После этого никто не говорил. Со стороны окна доносилось шипение радиоприемника, такого же древнего, как и всё остальное в "Острой бритве". Интересно, думали ли они сменить название? На что-нибудь вроде "затупившейся бритвы" или "ржавой бритвы". Может, даже на "бритву в руках старика", хотя последнее, соглашусь, звучит как название страшилки из середины прошлого века. Но название сменить точно не помешало бы. Вместе со всем персоналом. Вы, конечно, не подумайте - Рэкс оказался неплохим парнем. Когда подошла моя очередь, он поздоровался со мной еще раз, сказал "Здравствуйте, меня зовут Рэкс, и сегодня ваша голова в моих руках", а затем напомнил, что радиоприемник не работает, но, если я хочу, он может продекламировать отрывок из «Пера Гюнта». Очень доброжелательный тип, честно слово. Просто, как бы это сказать, слегка староват. И, думается, это он хорошо понимал – просто показывать не хотел, как не хотел бы каждый, кто рискует лишиться любимого дела. Может, он однажды и зарежет кого этой бритвой, но, хотелось бы думать, что не меня. Да и руки у него пока трясутся только в перерывах между работой.
- Вас только брить или тоже постричь? – переспросил он.
- Только брить.
- Кто платит, за тем и слово, - усмехнулся старикан и потянулся за одной из клинковых бритв.
Взглянув на меня с толикой подозрения, полный мужик, уже успевший облачиться в кремовую рубашку поло, кивнул старику, а затем добавил, что должен срочно бежать, потому что Маргарет скоро закончит готовить фрикадельки. Хлопнув дверью, он пробудил ото сна подвязанный к ней колокольчик, и тот прощально зазвенел вслед уходящему посетителю. Вскоре к звуку колокольчика примешалась музыка из радиоприемника, неожиданно возобновившего свою работу. Хэнк Уильямс поведал слушателям о том, что он одинок и забыт, после чего уступил место Брюсу Спрингстину с его улицами Филадельфии. Старик продолжал брить меня, попутно выхватывая из каждого куплета пару слов, и смакуя их во рту. Остановился он только с появлением в эфире бойкого диктора, обещающего всем, кто остается на волне, десять минут свежайших новостей. Лавируя между бизнесом, политикой и спортом, он перешел к новостям, действительно тревожащим общественность. И среди них была серия убийств с подписью настоящего маньяка и беспощадного тирана спокойствия. Подробностями полиция делится неохотно, но ведущие детективы считают, что к убийствам может быть причастен недавно сбежавший из тюрьмы Томас Эйкли.

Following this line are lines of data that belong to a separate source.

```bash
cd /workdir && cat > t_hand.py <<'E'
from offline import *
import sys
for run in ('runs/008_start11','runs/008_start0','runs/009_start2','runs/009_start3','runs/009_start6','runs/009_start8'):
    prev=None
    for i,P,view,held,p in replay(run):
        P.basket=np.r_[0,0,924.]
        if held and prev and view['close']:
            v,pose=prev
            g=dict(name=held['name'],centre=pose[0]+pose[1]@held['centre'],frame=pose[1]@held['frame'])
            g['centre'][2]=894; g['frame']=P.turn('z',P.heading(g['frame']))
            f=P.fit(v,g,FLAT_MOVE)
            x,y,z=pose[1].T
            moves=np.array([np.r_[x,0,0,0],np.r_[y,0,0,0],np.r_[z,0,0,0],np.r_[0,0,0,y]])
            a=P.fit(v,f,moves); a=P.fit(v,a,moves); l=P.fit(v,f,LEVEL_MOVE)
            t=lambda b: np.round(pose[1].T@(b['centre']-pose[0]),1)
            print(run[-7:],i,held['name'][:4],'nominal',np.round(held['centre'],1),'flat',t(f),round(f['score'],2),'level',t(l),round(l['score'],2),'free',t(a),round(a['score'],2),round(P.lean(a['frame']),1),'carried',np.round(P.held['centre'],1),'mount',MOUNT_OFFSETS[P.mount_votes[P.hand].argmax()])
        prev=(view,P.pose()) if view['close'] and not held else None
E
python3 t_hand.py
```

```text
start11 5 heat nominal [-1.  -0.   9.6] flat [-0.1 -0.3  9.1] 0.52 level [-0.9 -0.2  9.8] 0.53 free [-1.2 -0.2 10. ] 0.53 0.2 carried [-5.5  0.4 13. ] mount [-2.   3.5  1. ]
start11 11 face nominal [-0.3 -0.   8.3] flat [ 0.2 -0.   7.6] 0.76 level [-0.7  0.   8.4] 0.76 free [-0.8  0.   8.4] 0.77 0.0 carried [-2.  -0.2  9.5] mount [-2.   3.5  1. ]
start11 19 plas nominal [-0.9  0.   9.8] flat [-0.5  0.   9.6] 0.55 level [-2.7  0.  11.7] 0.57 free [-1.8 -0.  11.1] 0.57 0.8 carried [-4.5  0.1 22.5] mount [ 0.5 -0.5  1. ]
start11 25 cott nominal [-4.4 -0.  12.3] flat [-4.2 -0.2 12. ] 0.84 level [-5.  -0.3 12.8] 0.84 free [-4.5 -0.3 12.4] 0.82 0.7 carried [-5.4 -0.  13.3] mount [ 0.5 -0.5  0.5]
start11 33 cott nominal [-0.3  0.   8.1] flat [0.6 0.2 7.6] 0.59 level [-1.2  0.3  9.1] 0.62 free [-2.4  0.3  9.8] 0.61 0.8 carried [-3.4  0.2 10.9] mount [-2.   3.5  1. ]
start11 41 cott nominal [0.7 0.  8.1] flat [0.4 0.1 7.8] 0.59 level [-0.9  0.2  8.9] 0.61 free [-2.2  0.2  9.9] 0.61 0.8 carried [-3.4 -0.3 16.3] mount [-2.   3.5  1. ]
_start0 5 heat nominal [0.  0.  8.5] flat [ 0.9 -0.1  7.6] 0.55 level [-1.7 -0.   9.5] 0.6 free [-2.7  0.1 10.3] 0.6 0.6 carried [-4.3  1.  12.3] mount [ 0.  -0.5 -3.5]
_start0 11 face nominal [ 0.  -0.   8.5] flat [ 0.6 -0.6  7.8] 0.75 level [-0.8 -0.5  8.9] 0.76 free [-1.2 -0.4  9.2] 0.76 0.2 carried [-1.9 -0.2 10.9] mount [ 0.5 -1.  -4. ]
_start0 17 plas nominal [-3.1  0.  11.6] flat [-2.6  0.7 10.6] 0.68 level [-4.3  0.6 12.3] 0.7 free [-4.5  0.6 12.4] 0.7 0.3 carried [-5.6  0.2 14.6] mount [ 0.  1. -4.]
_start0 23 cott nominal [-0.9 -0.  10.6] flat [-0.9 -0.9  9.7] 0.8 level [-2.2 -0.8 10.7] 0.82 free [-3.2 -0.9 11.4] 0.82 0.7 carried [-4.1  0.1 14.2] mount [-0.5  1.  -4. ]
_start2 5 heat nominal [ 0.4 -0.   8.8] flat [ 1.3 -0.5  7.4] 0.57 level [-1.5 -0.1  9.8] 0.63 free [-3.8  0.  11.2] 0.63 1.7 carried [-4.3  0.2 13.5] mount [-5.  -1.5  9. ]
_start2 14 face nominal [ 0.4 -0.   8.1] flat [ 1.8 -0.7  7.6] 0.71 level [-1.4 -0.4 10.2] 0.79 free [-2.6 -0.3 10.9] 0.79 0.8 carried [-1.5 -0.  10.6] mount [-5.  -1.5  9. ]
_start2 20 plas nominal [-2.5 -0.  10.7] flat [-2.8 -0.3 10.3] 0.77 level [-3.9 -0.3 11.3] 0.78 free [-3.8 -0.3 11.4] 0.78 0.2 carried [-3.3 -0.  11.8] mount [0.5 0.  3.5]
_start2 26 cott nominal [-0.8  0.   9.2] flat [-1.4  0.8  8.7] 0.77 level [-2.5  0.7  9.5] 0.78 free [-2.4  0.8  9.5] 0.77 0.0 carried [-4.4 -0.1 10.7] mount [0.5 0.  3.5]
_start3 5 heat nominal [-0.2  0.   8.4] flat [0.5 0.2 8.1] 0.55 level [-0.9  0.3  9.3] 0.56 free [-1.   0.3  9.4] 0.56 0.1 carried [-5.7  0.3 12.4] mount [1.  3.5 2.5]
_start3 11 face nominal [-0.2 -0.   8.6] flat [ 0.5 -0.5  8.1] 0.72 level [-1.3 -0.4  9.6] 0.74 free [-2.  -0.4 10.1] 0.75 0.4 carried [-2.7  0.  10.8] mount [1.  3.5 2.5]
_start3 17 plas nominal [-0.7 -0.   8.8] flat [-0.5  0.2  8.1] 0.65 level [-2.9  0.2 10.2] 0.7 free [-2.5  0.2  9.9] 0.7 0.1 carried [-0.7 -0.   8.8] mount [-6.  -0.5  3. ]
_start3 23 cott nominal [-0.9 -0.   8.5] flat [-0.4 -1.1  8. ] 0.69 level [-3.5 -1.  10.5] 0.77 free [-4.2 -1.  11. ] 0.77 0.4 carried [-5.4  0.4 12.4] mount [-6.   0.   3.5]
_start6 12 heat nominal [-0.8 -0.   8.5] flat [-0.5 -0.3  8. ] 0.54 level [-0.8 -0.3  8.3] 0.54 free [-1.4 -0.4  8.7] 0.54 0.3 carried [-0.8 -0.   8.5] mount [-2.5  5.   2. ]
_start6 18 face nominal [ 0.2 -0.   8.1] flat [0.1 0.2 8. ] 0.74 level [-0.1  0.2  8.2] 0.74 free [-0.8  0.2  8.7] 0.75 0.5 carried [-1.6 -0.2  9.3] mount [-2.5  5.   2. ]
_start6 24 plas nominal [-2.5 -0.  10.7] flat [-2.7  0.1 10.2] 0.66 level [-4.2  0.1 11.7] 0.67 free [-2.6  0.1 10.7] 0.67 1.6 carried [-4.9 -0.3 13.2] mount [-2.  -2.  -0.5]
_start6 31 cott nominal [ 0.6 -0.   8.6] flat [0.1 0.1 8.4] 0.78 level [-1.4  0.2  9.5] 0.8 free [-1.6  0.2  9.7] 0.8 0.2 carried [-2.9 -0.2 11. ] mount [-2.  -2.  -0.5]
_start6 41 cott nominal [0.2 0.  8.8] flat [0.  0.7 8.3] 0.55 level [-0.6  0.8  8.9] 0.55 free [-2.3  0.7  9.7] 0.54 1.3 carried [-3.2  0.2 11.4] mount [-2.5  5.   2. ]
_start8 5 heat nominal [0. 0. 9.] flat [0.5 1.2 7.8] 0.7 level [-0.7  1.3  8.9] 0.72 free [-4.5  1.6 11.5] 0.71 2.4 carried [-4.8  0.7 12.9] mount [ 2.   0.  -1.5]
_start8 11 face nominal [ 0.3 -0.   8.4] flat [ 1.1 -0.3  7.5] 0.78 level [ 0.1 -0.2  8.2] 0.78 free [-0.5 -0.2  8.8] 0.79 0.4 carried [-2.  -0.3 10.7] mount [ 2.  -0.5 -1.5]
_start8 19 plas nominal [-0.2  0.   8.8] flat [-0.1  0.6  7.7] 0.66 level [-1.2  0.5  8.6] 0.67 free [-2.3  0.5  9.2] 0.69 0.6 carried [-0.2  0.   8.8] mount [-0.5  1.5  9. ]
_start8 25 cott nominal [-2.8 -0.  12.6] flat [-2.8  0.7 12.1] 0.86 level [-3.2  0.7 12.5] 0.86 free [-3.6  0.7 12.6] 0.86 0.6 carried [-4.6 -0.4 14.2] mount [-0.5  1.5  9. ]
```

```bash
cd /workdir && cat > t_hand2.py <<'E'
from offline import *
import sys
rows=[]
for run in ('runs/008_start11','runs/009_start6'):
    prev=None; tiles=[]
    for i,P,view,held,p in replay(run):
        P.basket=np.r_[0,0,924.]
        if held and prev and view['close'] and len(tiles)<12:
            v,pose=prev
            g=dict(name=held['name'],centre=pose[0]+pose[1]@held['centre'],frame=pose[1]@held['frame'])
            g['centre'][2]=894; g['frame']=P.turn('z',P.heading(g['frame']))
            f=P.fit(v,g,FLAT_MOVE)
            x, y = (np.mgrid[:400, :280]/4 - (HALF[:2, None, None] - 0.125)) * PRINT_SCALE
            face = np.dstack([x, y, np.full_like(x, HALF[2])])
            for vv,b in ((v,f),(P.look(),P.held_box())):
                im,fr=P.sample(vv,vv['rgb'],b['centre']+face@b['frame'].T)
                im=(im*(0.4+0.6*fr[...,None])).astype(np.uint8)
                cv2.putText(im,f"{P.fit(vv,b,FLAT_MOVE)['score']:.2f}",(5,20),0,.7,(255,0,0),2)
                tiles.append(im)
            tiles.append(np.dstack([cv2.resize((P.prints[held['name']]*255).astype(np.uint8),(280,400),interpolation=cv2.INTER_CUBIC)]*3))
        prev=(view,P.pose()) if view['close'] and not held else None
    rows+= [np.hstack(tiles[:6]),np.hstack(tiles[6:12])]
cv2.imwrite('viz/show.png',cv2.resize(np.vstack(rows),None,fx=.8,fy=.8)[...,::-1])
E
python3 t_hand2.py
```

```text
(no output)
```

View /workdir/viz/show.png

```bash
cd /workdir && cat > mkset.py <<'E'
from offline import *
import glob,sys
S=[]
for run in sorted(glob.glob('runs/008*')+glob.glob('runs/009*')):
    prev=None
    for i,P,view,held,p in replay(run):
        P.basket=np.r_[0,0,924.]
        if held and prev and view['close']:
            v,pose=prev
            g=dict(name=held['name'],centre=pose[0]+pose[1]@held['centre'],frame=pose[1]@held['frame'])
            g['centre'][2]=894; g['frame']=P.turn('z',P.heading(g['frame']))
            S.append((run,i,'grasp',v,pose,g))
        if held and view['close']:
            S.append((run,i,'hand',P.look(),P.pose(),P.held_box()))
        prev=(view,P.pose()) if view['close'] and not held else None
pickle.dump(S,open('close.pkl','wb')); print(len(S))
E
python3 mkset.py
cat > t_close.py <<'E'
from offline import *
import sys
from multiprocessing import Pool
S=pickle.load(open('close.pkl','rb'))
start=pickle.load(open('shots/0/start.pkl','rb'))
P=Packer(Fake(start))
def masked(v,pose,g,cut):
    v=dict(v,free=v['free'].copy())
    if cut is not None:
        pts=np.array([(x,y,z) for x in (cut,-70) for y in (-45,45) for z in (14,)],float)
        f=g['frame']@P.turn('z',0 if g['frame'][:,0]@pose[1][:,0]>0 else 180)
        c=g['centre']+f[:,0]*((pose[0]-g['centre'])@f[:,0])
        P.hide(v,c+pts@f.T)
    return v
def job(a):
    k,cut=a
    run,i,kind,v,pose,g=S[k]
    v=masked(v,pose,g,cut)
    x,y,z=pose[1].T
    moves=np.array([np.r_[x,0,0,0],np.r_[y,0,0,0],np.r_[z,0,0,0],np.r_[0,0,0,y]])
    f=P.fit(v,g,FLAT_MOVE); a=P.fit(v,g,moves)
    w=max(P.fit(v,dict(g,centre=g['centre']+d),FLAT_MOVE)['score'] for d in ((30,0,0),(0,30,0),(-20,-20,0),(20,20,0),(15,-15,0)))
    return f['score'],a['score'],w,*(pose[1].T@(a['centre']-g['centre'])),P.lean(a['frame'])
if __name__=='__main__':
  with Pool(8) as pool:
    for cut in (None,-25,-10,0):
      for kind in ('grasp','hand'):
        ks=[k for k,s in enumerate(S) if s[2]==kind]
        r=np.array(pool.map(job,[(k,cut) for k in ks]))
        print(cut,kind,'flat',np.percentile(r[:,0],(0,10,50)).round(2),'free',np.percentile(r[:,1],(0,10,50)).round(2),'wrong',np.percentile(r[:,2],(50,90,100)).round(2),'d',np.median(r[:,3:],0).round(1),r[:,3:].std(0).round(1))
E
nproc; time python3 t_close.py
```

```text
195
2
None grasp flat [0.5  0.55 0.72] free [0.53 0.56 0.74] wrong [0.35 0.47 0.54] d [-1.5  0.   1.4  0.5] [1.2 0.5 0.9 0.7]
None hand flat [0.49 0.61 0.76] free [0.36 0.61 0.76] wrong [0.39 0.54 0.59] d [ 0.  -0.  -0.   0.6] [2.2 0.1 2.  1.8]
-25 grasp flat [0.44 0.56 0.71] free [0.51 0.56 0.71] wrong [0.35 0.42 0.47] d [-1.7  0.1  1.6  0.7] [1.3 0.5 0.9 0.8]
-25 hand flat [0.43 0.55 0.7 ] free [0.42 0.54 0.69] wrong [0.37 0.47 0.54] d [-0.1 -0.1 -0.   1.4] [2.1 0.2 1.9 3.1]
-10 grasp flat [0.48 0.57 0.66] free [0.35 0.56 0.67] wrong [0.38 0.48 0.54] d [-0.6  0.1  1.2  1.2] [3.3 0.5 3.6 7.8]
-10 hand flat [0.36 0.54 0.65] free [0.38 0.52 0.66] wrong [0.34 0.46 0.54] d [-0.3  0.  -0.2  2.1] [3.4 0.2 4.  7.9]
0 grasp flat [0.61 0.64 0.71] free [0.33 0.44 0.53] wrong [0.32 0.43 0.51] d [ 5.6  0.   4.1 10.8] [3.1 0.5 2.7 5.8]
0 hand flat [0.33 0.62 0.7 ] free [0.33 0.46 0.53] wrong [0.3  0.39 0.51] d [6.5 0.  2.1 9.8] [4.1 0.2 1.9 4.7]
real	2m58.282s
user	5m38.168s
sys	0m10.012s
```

В рассказ диктора старик не вслушивался. Сказал только, что вокруг творятся ужасные вещи, и продолжил меня брить. Глядя, как бритва подносится к моему горлу в трясущихся руках старика, я решил, что это по-своему забавно. Знаете, у Ли когда-то была книга со стихотворениями. Потрепанная, зачитанная до дыр в буквальном смысле этого слова, но не растерявшая своего очарования. И так уж сложилось, что в стихотворениях я не разбирался, но строчки из них порой заседали в моей голове куда плотнее навязчивых рекламных слоганов. Я их просто запоминал, ни черта при этом не понимая, как запоминают обычно формулы на уроках математики. Думаю, многие из этих строчек так и останутся для меня бреднями зазнавшихся лентяев, не просыхающих от бренди. Но вот те, что принадлежали мистеру Эллиоту, теперь, быть может, стали чуть понятнее. Не взрыв, но всхлип. Кажется, так у него было.